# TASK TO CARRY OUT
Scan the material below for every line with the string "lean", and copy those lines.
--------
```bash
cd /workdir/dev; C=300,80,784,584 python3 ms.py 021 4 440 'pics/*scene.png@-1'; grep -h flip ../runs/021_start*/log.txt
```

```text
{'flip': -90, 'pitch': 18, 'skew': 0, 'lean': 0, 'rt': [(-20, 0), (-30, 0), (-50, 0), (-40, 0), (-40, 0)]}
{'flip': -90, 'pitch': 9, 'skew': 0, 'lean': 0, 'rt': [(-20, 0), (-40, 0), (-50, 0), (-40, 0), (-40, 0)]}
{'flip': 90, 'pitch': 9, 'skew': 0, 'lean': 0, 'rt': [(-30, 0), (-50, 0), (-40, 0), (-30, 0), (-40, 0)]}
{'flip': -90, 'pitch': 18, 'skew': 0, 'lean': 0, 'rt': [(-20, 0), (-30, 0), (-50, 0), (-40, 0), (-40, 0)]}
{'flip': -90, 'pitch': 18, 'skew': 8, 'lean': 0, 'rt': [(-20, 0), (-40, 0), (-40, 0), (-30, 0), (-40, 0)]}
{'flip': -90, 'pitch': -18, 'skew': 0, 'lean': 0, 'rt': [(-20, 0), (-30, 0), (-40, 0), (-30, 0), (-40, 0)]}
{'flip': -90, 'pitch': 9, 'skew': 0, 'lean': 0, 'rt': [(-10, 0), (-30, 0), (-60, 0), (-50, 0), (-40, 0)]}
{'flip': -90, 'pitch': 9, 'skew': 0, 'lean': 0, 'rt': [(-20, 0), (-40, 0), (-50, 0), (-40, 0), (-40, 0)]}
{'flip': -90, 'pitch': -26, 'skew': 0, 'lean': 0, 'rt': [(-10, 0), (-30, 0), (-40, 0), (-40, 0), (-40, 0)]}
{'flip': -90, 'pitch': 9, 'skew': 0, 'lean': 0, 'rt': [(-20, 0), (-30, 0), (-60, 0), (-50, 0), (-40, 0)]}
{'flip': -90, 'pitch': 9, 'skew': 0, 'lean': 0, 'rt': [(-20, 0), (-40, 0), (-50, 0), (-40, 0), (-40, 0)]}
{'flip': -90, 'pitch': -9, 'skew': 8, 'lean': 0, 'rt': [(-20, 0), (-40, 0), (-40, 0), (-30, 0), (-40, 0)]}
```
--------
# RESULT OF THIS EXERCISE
{'flip': -90, 'pitch': 18, 'skew': 0, 'lean': 0, 'rt': [(-20, 0), (-30, 0), (-50, 0), (-40, 0), (-40, 0)]}
{'flip': -90, 'pitch': 9, 'skew': 0, 'lean': 0, 'rt': [(-20, 0), (-40, 0), (-50, 0), (-40, 0), (-40, 0)]}
{'flip': 90, 'pitch': 9, 'skew': 0, 'lean': 0, 'rt': [(-30, 0), (-50, 0), (-40, 0), (-30, 0), (-40, 0)]}
{'flip': -90, 'pitch': 18, 'skew': 0, 'lean': 0, 'rt': [(-20, 0), (-30, 0), (-50, 0), (-40, 0), (-40, 0)]}
{'flip': -90, 'pitch': 18, 'skew': 8, 'lean': 0, 'rt': [(-20, 0), (-40, 0), (-40, 0), (-30, 0), (-40, 0)]}
{'flip': -90, 'pitch': -18, 'skew': 0, 'lean': 0, 'rt': [(-20, 0), (-30, 0), (-40, 0), (-30, 0), (-40, 0)]}
{'flip': -90, 'pitch': 9, 'skew': 0, 'lean': 0, 'rt': [(-10, 0), (-30, 0), (-60, 0), (-50, 0), (-40, 0)]}
{'flip': -90, 'pitch': 9, 'skew': 0, 'lean': 0, 'rt': [(-20, 0), (-40, 0), (-50, 0), (-40, 0), (-40, 0)]}
{'flip': -90, 'pitch': -26, 'skew': 0, 'lean': 0, 'rt': [(-10, 0), (-30, 0), (-40, 0), (-40, 0), (-40, 0)]}
{'flip': -90, 'pitch': 9, 'skew': 0, 'lean': 0, 'rt': [(-20, 0), (-30, 0), (-60, 0), (-50, 0), (-40, 0)]}
{'flip': -90, 'pitch': 9, 'skew': 0, 'lean': 0, 'rt': [(-20, 0), (-40, 0), (-50, 0), (-40, 0), (-40, 0)]}
{'flip': -90, 'pitch': -9, 'skew': 8, 'lean': 0, 'rt': [(-20, 0), (-40, 0), (-40, 0), (-30, 0), (-40, 0)]}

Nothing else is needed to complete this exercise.